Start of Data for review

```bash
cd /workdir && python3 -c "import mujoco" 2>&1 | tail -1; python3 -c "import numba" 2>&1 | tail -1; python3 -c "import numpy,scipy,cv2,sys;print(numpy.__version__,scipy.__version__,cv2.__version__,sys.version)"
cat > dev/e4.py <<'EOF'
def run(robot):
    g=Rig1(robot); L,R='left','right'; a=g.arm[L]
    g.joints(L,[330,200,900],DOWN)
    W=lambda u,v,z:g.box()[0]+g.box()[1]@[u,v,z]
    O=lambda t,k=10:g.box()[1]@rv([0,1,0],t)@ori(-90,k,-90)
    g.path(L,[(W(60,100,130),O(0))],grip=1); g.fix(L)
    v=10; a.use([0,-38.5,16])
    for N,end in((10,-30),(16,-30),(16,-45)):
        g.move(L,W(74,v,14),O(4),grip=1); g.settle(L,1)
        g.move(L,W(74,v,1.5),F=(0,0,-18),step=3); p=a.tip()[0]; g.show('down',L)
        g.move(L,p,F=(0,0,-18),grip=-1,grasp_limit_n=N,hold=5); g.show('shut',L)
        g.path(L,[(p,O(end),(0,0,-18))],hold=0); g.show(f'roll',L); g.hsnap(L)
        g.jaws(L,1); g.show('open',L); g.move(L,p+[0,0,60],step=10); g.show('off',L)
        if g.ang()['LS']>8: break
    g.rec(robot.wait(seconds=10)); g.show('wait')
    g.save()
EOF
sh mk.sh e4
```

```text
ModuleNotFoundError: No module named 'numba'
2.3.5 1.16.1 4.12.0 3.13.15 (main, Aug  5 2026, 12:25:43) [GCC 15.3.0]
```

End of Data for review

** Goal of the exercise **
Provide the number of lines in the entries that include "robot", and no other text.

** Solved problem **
3